Your "template" is something like a factory and your job does some configuration and carries out the "rendering", which from my point of view it shouldn't - because it is not its responsibility.

  • Thank you for your input. I quite like the idea of separating the Template as a data structure and a TemplateBuilder that configures that structure. However, I can't quite see how this would make a Job superfluous (since a Template with a particular structure can hold different data which it doesn't know about yet). I will add an answer to describe the solution I came up with after taking the two answers into account. Jul 8, 2018 at 10:13

Alright, here's my thoughts after hearing your suggestions:

First of all, a Template really should only be a data class that reads a config file and then exists in that state without doing much.

There are two ways a Template can be interacted with:

1) its configuration can be changed (i.e. TemplateFields added/removed, assets changed, previews generated etc...)

2) its fields can be filled with values and it can be rendered

I used to have the first one blended in with the Template data and the second one was modelled as a Job.

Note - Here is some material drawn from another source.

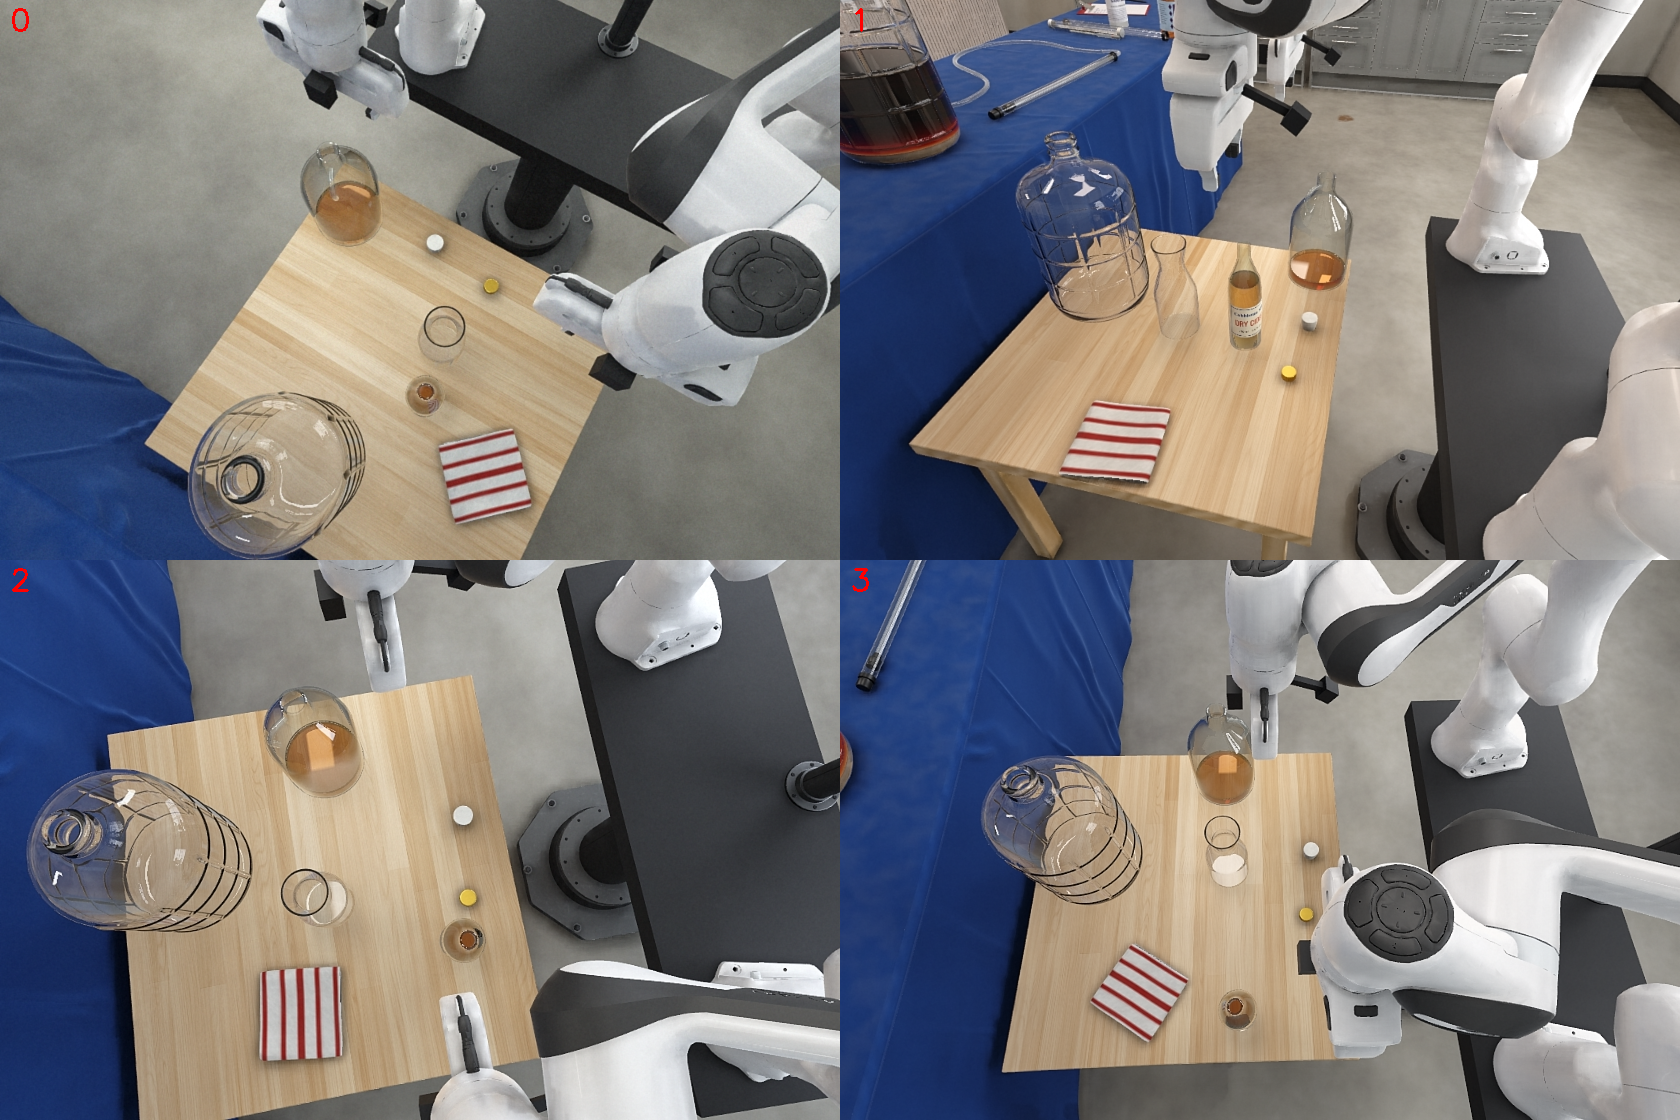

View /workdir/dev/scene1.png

So, taking that into account, I came up with this:

// this is a necessity for mixins in TypeScript
type Constructor<T> = new(...args: any[]) => T;

// the "pure data" template class
class Template {
    templateFieldGroups : TemplateFieldGroup[];
    // other properties

    constructor() {
        // load from disk

// The mixin to add Job-specific functionality (saving TemplateField values and rendering)
function JobMixin<T extends Constructor<Template>>(Base : T) {
    return class extends Base {
        constructor(...args: any[]) {


// The mixin to add management functionality
function TemplateManagerMixin<T extends Constructor<Template>>(Base : T) {
    return class extends Base {
        constructor(...args: any[]) {


// The class that will be used to configure the templates
class TemplateManager extends TemplateManagerMixin(Template) {

// The class that will be used to handle specific template instances and render them
class Job extends JobMixin(Template) {

I don't know if this is really the very best way to do it, but it does appear to be fairly intuitive from a usability perspective to me.

Thank you again to kamikaze and Thomas Junk for your input.